Romero's flat works, mostly graphite and pen on paper, betray an interest in visual contradiction. Empty surfaces give way to false depth and concentrated lines appear to form tangible shapes. While demonstrating Romero's awareness to Op Art and modernist formalism, these drawings are equally grounded in a personal mark-making practice.

The marks that Romero uses to make patterns and forms can also serve to obscure the supports and contents they cover. When applied to three-dimensional objects, as the artist has done for several years, marks appear to flatten the object they cover while they themselves appear more physical. In other works, Romero extrapolates the mark-making process onto his support materials by building alternating layers of finger-applied paint and cardboard or paper scraps. Romero discusses that practice, and the complex aesthetic relationship it produces, in a 2007 interview with Darrell Roberts:

At some point during grad school or perhaps a bit earlier, I was drawing
on found objects and making marks follow the object so that the object
became a drawing of itself. One of the things that interested me was how
these "object-drawings" had a space into which you could see - a sort of privileged space. This evolved eventually into working with layers of paper, which allowed me to do drawings that grew organically and expanded.
In other drawings, what interested me was using the layers of paper to break up the image and to suggest an interior space that is not visible. The impulse all these projects have in common is a desire to make drawings that become places.

Romero also makes small objects from bits of collected trash. They are extensions of his constructions and show similar tendencies for layering and covering but include instances of recognizable text and images, too. For the artist, such works are equally important as "an excuse to touch trash, to express tenderness for trash, to look for impurity."

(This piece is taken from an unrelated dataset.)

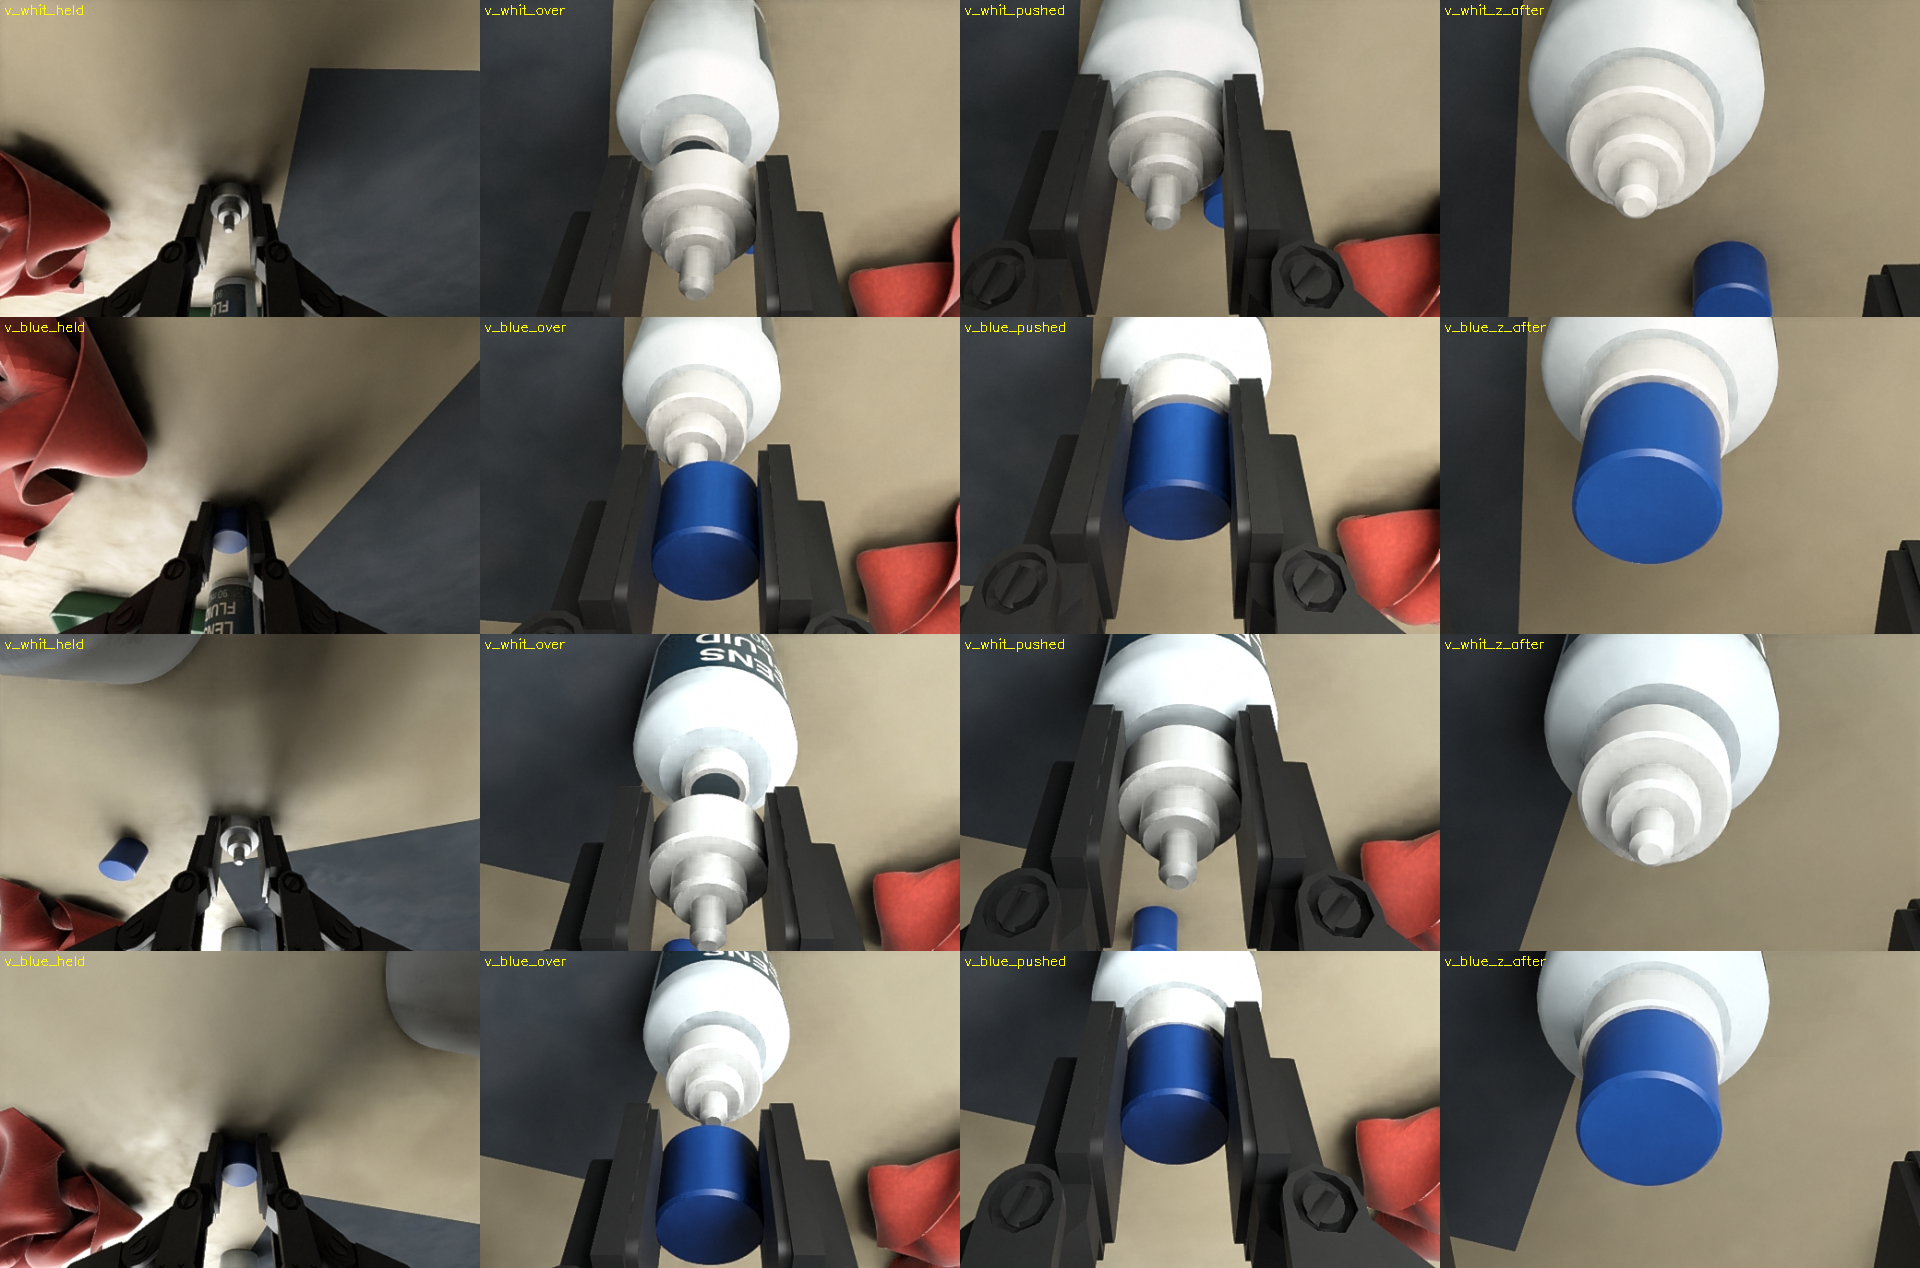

Born and raised in Latin America, Romero now lives and works in Chicago. He completed a MFA in painting and drawing at the School of the Art Institute of Chicago in 2001, building upon a degree in philosophy he acquired from Boston University. Although his work has been shown in Amsterdam, Basel, and London, this is his first one-man show in the United States.

On view as a complement to Romero's work will be a selection of small collages by Ray Yoshida, a central figure in the visual arts of Chicago, a mentor and friend to the Chicago Imagists, and, of particular relevance, Romero's teacher at the School of the Art Institute of Chicago. His collage work catalogues fragments of comics and graphic novels as specimens of popular material culture arranged in rows so as to give equal importance to the negative space. Lent to this exhibition is a major canvas by the artist, first shown in his retrospective organized by The Contemporary Museum, Honolulu, in 1998, for which show Yoshida received the CAA Artist Award for a Distinguished Body of Work. Yoshida was also nominated on multiple occasions to receive the prestigious CAA "Teacher of the Year" award. This show honors him as a teacher to a generation of artists who makeextraordinary work outside the mainstream.